KPPU Points for Anti-Monopoly Bill
Impact Scale
High
Affected Sectors
General Corporate
The Chairman of the Business Competition Supervisory Commission (“KPPU”), M. Fanshurullah Asa or Ifan, emphasized the need for special regulations on fines for large businesses that abuse Micro-, Small-, and Medium-Scale Enterprises (“UMKM”) through partnership programs.
“We want the fines for business actors involved in such partnerships to be higher, so that there is a deterrent effect,” Ifan told Hukumonline.
This input is set out in the draft amendment to Law No. 5 of 1999 on Prohibition of Monopolistic Practices and Unfair Business Competition (“Law 5/1999”) which is emphasized in a specific article. According to Ifan, the current maximum fines need to be increased for large and medium-scale businesses, as they are not yet significant enough to protect UMKM.
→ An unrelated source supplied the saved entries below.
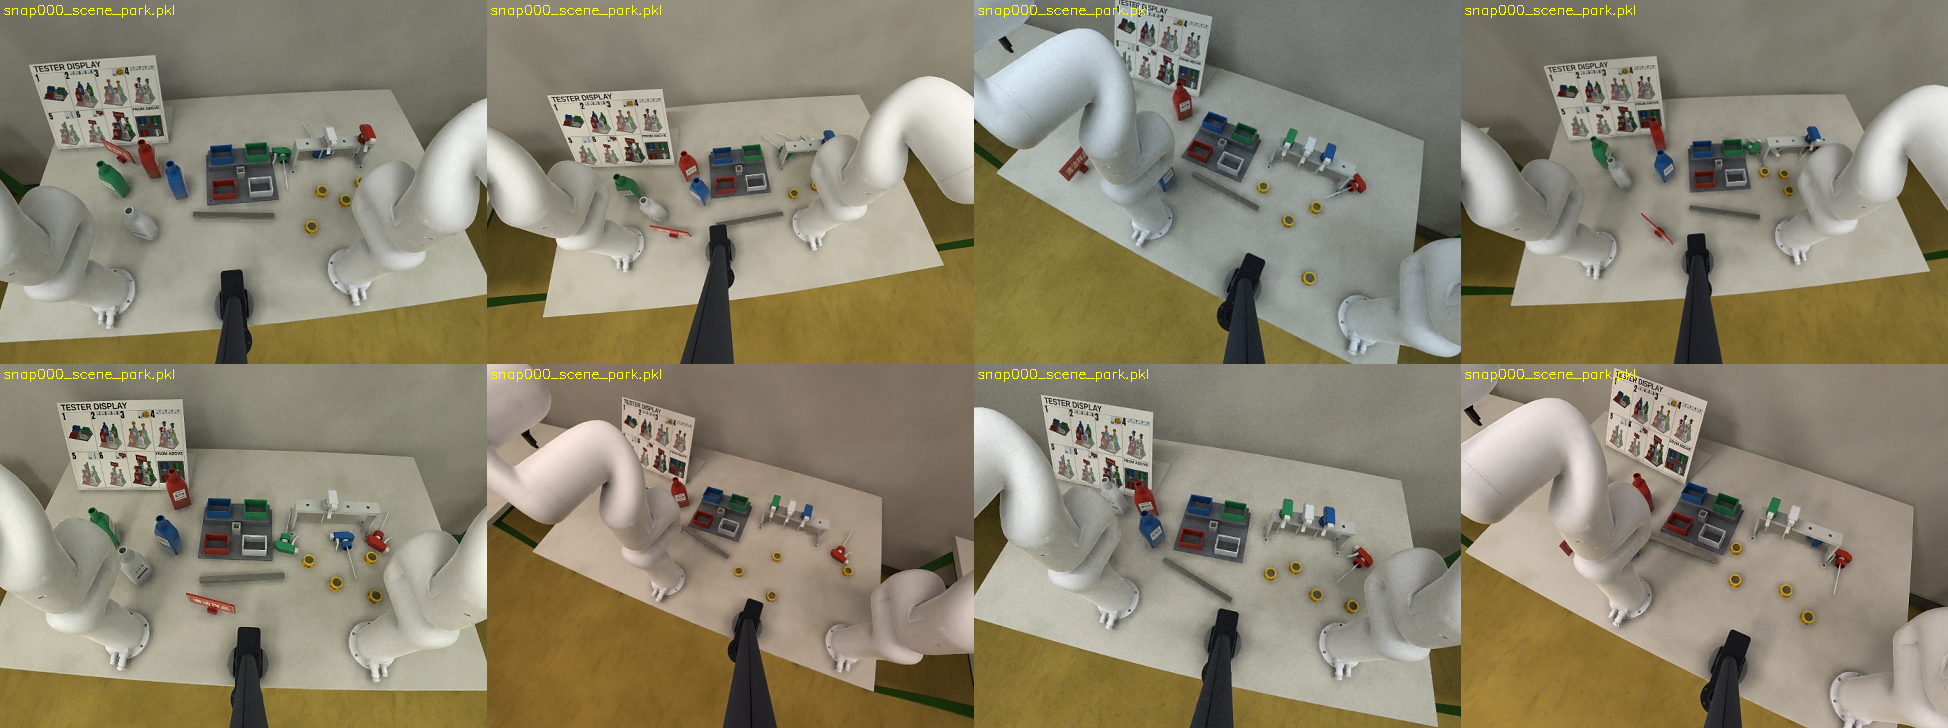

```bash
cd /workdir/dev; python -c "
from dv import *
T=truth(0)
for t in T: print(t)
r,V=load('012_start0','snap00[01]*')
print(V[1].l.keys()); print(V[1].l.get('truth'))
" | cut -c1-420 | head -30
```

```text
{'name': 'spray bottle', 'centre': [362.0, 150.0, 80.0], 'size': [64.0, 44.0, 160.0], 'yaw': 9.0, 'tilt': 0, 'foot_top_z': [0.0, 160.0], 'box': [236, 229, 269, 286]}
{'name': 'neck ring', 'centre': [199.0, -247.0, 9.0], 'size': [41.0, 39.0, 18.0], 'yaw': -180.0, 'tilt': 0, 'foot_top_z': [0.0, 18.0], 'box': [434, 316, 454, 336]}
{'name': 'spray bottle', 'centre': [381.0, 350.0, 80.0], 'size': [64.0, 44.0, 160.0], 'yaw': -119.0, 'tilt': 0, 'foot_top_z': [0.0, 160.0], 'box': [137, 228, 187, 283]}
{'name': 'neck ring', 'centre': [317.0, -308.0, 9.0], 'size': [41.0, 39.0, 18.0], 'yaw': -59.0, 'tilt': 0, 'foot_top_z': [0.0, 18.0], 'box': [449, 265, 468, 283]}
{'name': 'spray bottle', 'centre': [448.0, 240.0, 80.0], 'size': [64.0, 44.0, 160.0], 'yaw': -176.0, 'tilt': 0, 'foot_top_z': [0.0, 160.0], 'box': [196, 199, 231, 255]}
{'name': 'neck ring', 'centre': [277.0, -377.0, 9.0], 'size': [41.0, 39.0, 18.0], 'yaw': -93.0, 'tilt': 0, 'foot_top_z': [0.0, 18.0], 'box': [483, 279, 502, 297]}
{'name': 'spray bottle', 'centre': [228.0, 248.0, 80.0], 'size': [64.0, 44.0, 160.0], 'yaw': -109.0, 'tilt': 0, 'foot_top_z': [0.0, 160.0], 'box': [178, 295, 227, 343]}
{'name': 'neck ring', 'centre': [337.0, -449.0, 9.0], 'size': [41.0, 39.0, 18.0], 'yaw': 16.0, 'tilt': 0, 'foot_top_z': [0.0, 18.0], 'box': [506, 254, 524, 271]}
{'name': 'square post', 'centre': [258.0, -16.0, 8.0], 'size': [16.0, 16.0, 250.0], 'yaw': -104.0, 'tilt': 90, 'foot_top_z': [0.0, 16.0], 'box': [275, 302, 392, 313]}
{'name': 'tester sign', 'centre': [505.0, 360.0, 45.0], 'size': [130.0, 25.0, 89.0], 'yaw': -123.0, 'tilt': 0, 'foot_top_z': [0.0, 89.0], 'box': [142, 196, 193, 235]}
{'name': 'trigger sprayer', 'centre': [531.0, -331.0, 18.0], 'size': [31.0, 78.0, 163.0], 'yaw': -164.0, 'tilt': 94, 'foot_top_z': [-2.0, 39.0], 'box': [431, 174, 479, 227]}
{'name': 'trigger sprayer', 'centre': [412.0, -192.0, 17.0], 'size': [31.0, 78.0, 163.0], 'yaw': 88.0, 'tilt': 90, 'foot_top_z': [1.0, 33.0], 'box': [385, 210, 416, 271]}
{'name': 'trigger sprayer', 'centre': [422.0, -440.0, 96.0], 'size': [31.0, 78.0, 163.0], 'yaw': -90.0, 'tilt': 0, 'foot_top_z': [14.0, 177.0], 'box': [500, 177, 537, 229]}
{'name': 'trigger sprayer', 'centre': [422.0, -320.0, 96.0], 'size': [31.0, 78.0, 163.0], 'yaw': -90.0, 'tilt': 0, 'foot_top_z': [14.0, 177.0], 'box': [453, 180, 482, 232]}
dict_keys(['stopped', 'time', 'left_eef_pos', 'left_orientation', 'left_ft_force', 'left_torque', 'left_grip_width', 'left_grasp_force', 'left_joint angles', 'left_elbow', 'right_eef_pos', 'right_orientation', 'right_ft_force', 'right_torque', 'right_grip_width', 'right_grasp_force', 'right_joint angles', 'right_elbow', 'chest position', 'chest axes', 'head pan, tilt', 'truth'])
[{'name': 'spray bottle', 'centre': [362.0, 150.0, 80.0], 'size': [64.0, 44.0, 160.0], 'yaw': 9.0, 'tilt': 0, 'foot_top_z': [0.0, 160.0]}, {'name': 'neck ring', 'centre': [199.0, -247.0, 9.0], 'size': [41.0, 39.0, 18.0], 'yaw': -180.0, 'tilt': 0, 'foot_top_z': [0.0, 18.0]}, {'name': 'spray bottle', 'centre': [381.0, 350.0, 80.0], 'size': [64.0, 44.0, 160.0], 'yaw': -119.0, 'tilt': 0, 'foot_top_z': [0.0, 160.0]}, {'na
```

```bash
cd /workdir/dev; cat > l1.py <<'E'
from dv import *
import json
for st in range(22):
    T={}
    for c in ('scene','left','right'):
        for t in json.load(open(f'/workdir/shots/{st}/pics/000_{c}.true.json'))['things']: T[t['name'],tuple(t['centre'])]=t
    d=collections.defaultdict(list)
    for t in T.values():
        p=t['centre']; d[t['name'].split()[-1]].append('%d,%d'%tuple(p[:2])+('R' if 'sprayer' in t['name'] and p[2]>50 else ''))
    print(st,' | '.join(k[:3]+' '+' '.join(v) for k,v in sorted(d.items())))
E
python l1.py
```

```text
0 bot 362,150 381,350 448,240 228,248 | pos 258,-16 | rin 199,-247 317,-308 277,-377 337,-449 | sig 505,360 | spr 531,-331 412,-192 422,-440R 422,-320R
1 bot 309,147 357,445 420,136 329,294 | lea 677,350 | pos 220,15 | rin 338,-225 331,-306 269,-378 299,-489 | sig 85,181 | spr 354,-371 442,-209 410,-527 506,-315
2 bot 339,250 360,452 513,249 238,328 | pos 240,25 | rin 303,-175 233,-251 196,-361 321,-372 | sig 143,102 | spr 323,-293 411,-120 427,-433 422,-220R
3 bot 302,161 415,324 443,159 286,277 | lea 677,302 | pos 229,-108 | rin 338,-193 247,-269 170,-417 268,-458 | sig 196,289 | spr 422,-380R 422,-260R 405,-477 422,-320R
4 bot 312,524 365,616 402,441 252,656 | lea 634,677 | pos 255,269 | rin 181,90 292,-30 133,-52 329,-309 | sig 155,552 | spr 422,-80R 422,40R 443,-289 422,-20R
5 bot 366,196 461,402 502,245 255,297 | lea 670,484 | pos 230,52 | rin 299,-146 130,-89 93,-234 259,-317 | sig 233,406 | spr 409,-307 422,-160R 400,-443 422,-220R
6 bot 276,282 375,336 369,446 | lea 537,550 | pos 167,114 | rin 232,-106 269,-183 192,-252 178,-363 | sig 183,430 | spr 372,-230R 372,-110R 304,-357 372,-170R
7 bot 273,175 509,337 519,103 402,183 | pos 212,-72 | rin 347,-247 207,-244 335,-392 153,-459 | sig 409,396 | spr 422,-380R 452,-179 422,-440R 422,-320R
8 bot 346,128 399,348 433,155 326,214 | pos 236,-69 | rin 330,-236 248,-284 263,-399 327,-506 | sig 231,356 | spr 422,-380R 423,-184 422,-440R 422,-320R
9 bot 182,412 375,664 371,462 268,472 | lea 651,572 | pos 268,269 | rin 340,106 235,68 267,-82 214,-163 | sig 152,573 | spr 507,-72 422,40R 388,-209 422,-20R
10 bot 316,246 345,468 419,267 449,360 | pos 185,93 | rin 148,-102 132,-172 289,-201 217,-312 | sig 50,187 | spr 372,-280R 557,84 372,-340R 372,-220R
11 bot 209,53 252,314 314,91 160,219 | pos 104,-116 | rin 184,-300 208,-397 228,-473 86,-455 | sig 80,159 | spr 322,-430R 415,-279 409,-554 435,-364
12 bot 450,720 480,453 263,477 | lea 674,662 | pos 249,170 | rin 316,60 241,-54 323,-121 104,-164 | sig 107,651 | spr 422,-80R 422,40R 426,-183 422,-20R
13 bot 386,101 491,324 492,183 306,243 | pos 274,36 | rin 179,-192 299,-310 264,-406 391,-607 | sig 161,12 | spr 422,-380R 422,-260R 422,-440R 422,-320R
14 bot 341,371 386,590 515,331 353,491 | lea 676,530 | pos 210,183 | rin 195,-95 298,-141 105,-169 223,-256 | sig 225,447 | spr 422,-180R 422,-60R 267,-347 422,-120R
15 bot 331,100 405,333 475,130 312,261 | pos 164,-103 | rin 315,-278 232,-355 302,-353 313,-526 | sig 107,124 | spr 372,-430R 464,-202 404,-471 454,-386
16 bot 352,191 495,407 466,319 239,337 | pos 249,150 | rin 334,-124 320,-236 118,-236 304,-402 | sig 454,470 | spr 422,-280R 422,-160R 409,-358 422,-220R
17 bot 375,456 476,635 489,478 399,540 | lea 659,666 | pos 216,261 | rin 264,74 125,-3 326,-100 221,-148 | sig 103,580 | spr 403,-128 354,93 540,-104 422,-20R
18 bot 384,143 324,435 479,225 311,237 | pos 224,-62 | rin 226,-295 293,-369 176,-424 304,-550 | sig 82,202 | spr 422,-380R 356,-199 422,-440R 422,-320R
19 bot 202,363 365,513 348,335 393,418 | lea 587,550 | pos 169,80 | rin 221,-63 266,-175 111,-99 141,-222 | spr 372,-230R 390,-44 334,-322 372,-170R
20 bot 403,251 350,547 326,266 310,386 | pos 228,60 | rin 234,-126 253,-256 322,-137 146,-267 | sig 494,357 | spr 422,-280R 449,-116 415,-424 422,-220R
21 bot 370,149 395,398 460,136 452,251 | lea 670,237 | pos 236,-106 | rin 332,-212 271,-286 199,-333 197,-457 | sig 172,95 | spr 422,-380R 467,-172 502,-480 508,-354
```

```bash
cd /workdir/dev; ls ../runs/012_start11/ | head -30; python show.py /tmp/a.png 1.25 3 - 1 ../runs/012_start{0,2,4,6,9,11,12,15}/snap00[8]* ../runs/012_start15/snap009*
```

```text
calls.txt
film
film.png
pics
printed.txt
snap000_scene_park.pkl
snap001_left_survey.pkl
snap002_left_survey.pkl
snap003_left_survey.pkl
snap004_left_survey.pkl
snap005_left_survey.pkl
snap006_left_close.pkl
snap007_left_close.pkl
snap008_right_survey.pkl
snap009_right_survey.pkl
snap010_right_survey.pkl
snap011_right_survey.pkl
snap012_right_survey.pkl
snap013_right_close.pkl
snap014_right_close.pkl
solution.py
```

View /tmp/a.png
Although this provision is already included in the draft amendment to Law 5/1999, Ifan added that it is also necessary to revise Law No. 20 of 2008 on UMKM, as amended by Regulation of the Government in Lieu of Law No. 2 of 2022 (“Regulation on Job Creation”) on Job Creation (collectively referred to as “Law 20/2008”). The revision is intended to provide the KPPU with a strong legal basis to protect UMKM from abusive practices by large-scale businesses.
“This includes strengthening the KPPU's ability to impose more significant fines,” he said.